(Reuters) - Knight-Swift Transportation Holdings Inc (KNX.N), the largest full truckload carrier in North America, posted a lower quarterly profit on Monday due to costs associated with its recent merger and a growing driver shortage in the industry.
In its first quarterly earnings report since Swift Transportation Co and Knight Transportation Inc merged this year, the company reported third-quarter earnings of $3.9 million, or $0.04 per diluted share, down from $23.7 million, or $0.29 per diluted share in the year-ago period.

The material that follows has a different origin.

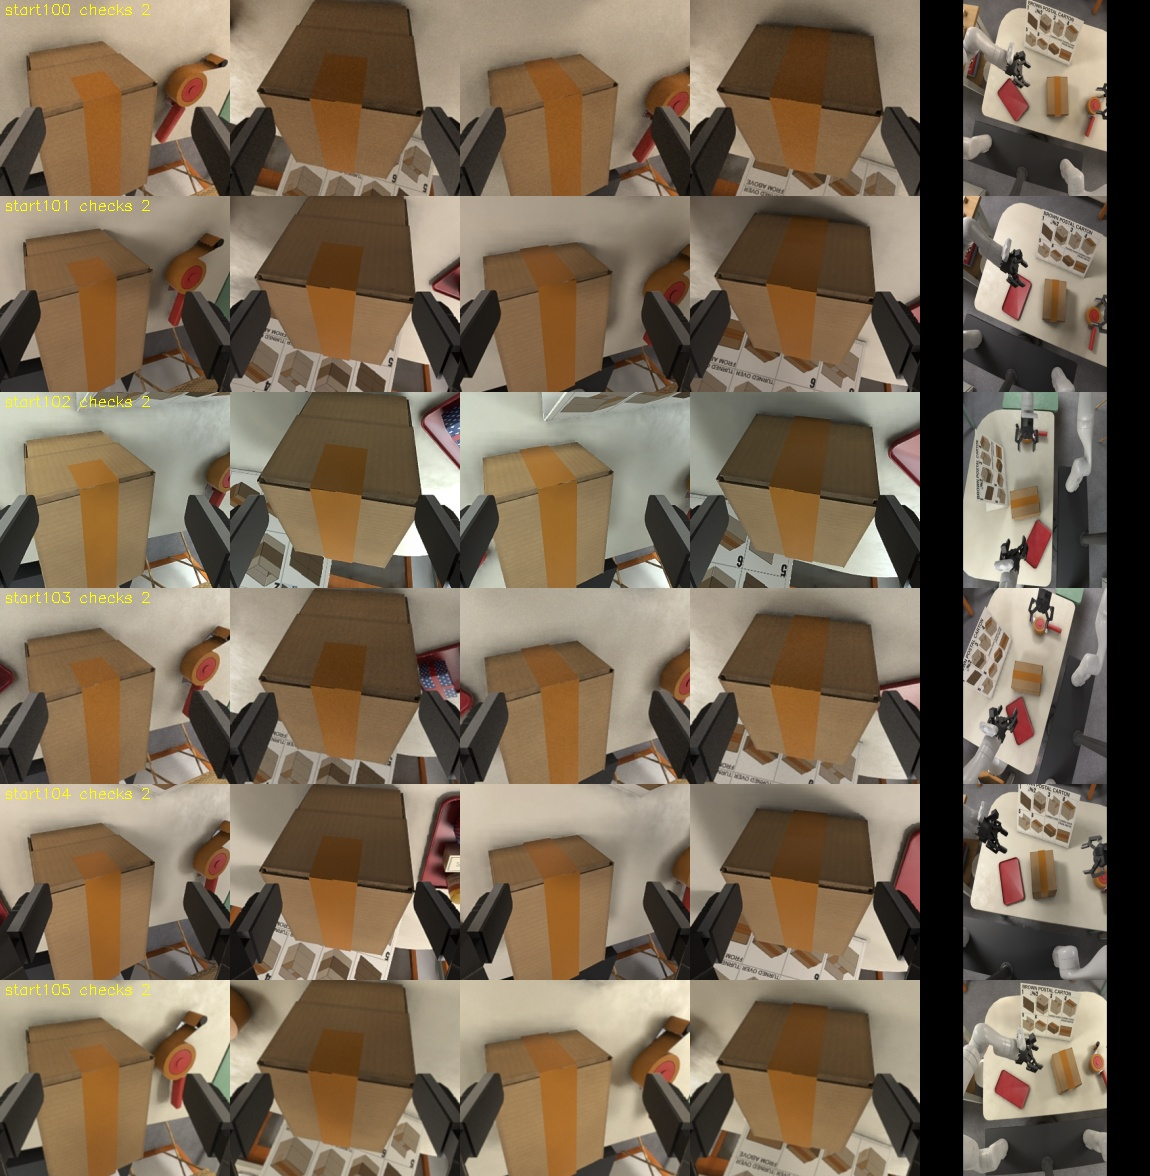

Adjusting for one-time items, the Phoenix, Arizona-based company reported earnings per share of $0.25. It reported total quarterly revenue of $521.6 million versus $280.5 million in the year-ago period.
Wall Street analysts expected earnings of $0.28 per share and revenue of $534.2 million.
Management said Knight’s revenue for brokerage services rose 11.5 percent and revenue per loaded mile increased 4.6 percent, driven by a stronger freight environment for the third quarter.
Knight-Swift also said it faced headwinds from a driver shortage in the industry that has forced it to raise pay, schedule shorter freight trips and other disruptions.
“Against the stronger freight environment, our tractor utilization was challenged by a very competitive driver recruiting market, a shorter length of haul and other network disruptions,” Chief Executive Dave Jackson said in a statement.
Knight-Swift reiterated its post-merger synergies of $15 million by end of 2017, increasing to $100 million for 2018 and $150 million in 2019.